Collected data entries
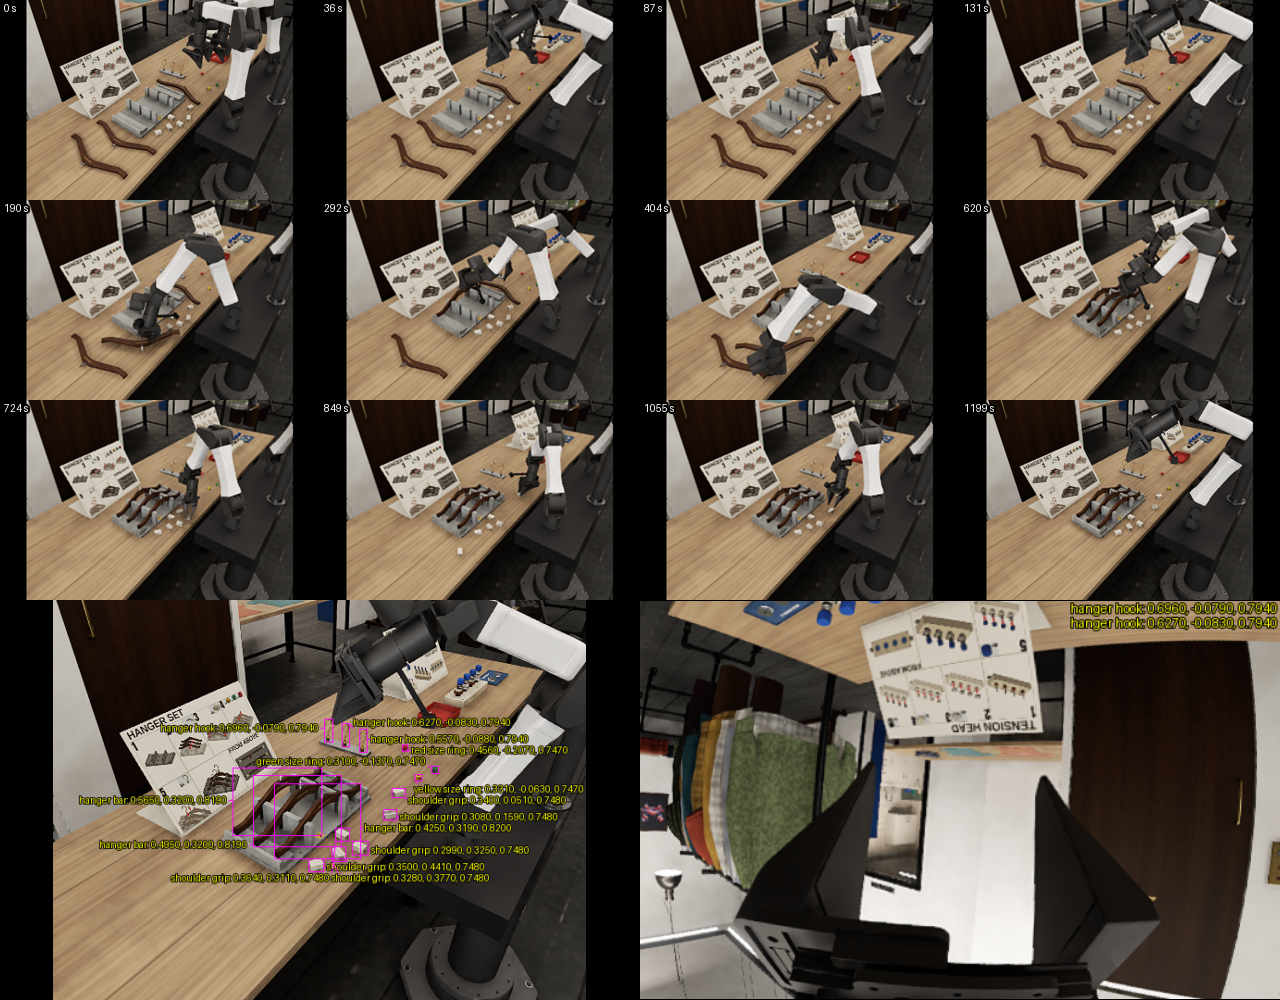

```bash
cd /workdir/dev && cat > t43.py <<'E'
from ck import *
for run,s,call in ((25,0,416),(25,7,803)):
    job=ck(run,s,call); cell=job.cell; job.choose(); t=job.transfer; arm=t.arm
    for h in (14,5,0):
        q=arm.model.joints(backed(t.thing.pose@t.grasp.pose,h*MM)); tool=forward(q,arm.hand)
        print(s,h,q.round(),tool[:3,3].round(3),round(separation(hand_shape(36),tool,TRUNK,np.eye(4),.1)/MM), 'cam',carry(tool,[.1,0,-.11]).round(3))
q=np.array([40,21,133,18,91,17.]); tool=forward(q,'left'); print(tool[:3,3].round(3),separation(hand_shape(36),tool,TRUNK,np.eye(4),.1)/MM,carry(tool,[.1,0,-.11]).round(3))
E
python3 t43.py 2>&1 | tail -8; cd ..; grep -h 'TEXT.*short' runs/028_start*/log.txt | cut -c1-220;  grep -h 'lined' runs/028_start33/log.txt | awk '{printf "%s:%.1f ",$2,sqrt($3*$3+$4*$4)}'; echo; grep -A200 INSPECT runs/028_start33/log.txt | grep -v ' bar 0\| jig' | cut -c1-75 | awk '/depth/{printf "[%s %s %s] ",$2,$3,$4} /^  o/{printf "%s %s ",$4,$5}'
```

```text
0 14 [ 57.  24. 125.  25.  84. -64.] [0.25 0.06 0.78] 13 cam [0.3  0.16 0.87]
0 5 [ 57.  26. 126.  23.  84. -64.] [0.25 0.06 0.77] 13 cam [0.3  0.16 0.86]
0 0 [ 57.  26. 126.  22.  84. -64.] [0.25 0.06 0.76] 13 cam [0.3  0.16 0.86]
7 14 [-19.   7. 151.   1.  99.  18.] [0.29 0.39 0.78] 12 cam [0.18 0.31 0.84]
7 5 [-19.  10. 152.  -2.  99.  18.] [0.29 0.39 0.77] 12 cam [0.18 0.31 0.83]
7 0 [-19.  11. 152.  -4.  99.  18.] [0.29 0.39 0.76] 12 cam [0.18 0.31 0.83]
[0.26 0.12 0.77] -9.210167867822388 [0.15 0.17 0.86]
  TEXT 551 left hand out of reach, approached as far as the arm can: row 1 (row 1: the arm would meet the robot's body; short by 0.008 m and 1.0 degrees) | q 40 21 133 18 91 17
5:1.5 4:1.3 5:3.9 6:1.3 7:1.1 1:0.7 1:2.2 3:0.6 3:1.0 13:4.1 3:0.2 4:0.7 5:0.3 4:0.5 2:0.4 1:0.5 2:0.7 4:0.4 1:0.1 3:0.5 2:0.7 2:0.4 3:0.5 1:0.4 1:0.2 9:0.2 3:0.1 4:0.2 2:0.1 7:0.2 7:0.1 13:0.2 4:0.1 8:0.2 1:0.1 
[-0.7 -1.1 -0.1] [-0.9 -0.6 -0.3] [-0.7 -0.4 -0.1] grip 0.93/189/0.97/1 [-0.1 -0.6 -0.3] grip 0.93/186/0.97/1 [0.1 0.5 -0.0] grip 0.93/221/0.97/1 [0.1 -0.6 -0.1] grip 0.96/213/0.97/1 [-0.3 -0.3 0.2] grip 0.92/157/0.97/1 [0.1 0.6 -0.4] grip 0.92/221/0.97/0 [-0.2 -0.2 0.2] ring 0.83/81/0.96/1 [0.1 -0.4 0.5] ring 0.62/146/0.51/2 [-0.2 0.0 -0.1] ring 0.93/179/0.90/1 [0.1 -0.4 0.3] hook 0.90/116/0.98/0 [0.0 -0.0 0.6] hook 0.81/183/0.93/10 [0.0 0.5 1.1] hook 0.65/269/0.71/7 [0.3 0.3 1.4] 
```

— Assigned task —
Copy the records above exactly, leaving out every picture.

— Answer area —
```bash
cd /workdir/dev && cat > t43.py <<'E'
from ck import *
for run,s,call in ((25,0,416),(25,7,803)):
    job=ck(run,s,call); cell=job.cell; job.choose(); t=job.transfer; arm=t.arm
    for h in (14,5,0):
        q=arm.model.joints(backed(t.thing.pose@t.grasp.pose,h*MM)); tool=forward(q,arm.hand)
        print(s,h,q.round(),tool[:3,3].round(3),round(separation(hand_shape(36),tool,TRUNK,np.eye(4),.1)/MM), 'cam',carry(tool,[.1,0,-.11]).round(3))
q=np.array([40,21,133,18,91,17.]); tool=forward(q,'left'); print(tool[:3,3].round(3),separation(hand_shape(36),tool,TRUNK,np.eye(4),.1)/MM,carry(tool,[.1,0,-.11]).round(3))
E
python3 t43.py 2>&1 | tail -8; cd ..; grep -h 'TEXT.*short' runs/028_start*/log.txt | cut -c1-220;  grep -h 'lined' runs/028_start33/log.txt | awk '{printf "%s:%.1f ",$2,sqrt($3*$3+$4*$4)}'; echo; grep -A200 INSPECT runs/028_start33/log.txt | grep -v ' bar 0\| jig' | cut -c1-75 | awk '/depth/{printf "[%s %s %s] ",$2,$3,$4} /^  o/{printf "%s %s ",$4,$5}'
```

```text
0 14 [ 57.  24. 125.  25.  84. -64.] [0.25 0.06 0.78] 13 cam [0.3  0.16 0.87]
0 5 [ 57.  26. 126.  23.  84. -64.] [0.25 0.06 0.77] 13 cam [0.3  0.16 0.86]
0 0 [ 57.  26. 126.  22.  84. -64.] [0.25 0.06 0.76] 13 cam [0.3  0.16 0.86]
7 14 [-19.   7. 151.   1.  99.  18.] [0.29 0.39 0.78] 12 cam [0.18 0.31 0.84]
7 5 [-19.  10. 152.  -2.  99.  18.] [0.29 0.39 0.77] 12 cam [0.18 0.31 0.83]
7 0 [-19.  11. 152.  -4.  99.  18.] [0.29 0.39 0.76] 12 cam [0.18 0.31 0.83]
[0.26 0.12 0.77] -9.210167867822388 [0.15 0.17 0.86]
  TEXT 551 left hand out of reach, approached as far as the arm can: row 1 (row 1: the arm would meet the robot's body; short by 0.008 m and 1.0 degrees) | q 40 21 133 18 91 17
5:1.5 4:1.3 5:3.9 6:1.3 7:1.1 1:0.7 1:2.2 3:0.6 3:1.0 13:4.1 3:0.2 4:0.7 5:0.3 4:0.5 2:0.4 1:0.5 2:0.7 4:0.4 1:0.1 3:0.5 2:0.7 2:0.4 3:0.5 1:0.4 1:0.2 9:0.2 3:0.1 4:0.2 2:0.1 7:0.2 7:0.1 13:0.2 4:0.1 8:0.2 1:0.1 
[-0.7 -1.1 -0.1] [-0.9 -0.6 -0.3] [-0.7 -0.4 -0.1] grip 0.93/189/0.97/1 [-0.1 -0.6 -0.3] grip 0.93/186/0.97/1 [0.1 0.5 -0.0] grip 0.93/221/0.97/1 [0.1 -0.6 -0.1] grip 0.96/213/0.97/1 [-0.3 -0.3 0.2] grip 0.92/157/0.97/1 [0.1 0.6 -0.4] grip 0.92/221/0.97/0 [-0.2 -0.2 0.2] ring 0.83/81/0.96/1 [0.1 -0.4 0.5] ring 0.62/146/0.51/2 [-0.2 0.0 -0.1] ring 0.93/179/0.90/1 [0.1 -0.4 0.3] hook 0.90/116/0.98/0 [0.0 -0.0 0.6] hook 0.81/183/0.93/10 [0.0 0.5 1.1] hook 0.65/269/0.71/7 [0.3 0.3 1.4] 
```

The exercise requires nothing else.